FPÖ – Schnedlitz: „Missbraucht Meinl-Reisinger das Außenamt für billiges Ablenkungsmanöver?“
FPÖ – Schnedlitz: „Missbraucht Meinl-Reisinger das Außenamt für billiges Ablenkungsmanöver?“
Nach peinlichem Dengler-Fiasko soll plötzliche Enthüllung zu sechs Jahre altem Cyber-Angriff von eigenen Problemen ablenken – Beweise sofort auf den Tisch!
Als „höchst durchschaubares und nach absoluter Transparenz schreiendes, mögliches Ablenkungsmanöver“ bezeichnete heute FPÖ-Generalsekretär und Heimatschutzsprecher NAbg. Michael Schnedlitz den plötzlichen und überraschenden, angeblichen Ermittlungserfolg rund um einen sechs Jahre alten Cyberangriff, der die Einbestellung des russischen Botschafters ins Außenministerium zur Folge hatte. Dass NEOS-Außenministerin Meinl-Reisinger ausgerechnet jetzt, mitten im NEOS-Skandal um Veit Dengler, eine sechs Jahre alte Geschichte aufwärme und es nun angeblich neue Informationen geben solle, die neue Maßnahmen rechtfertigen, sei an politischer Theatralik kaum zu überbieten und zeige, wie verzweifelt die pinke Partei offensichtlich mittlerweile agiere.
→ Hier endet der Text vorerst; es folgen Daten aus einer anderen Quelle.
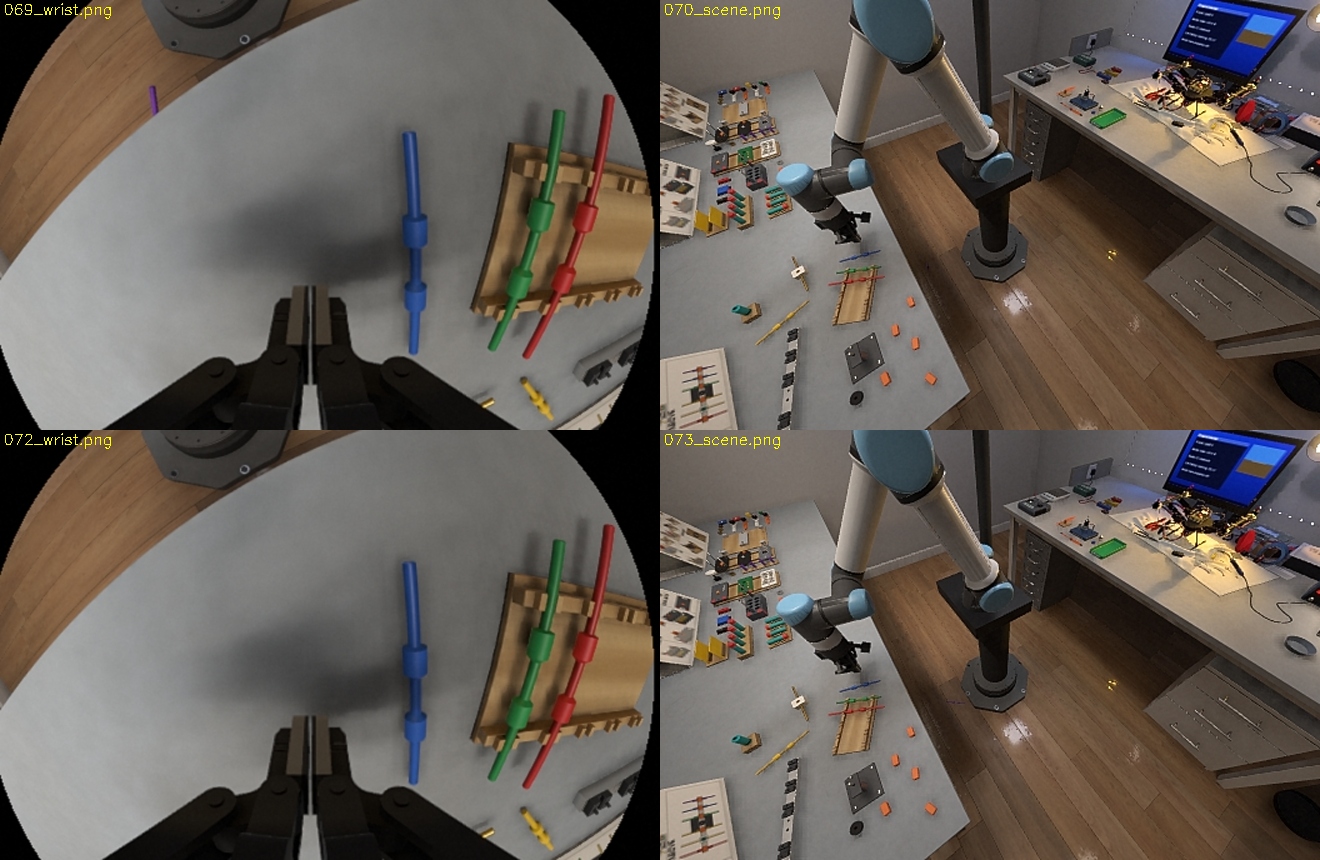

„Pünktlich zum Totalabsturz der NEOS nach dem Dengler-Fiasko zaubert Meinl-Reisinger plötzlich eine angebliche Bedrohung aus dem Hut, von der jahrelang keine Rede war. Und das ohne neue Ermittlungen oder ohne neue, bekannte Erkenntnisse. Dieser mutmaßlich dilettantische Versuch, vom eigenen parteipolitischen Versagen abzulenken, schaut stark wie ein Missbrauch des Außenministeriums für billige Parteitaktik aus. Wenn Meinl-Reisinger auch nur einen Funken Restanstand besitzt, wartet sie etwas zu. Es ist jedenfalls unumgänglich, dass sie sofort alle Beweise und neuen Erkenntnisse auf den Tisch zu legen hat. Gibt es diese nicht, ist amtlich, dass sie das Außenministerium als Ablenkungsmanöver nutzt. Denn warum hat sie dann nicht bereits früher gehandelt, sondern jetzt, wo ihr das innerparteiliche Wasser bis zum Hals steht? Legt sie keine Erkenntnisse offen, steht sogar der massive Verdacht im Raum, dass hier eine Staatsaffäre konstruiert wird, um sich selbst und ihre Partei aus der Schusslinie zu nehmen!“, so Schnedlitz.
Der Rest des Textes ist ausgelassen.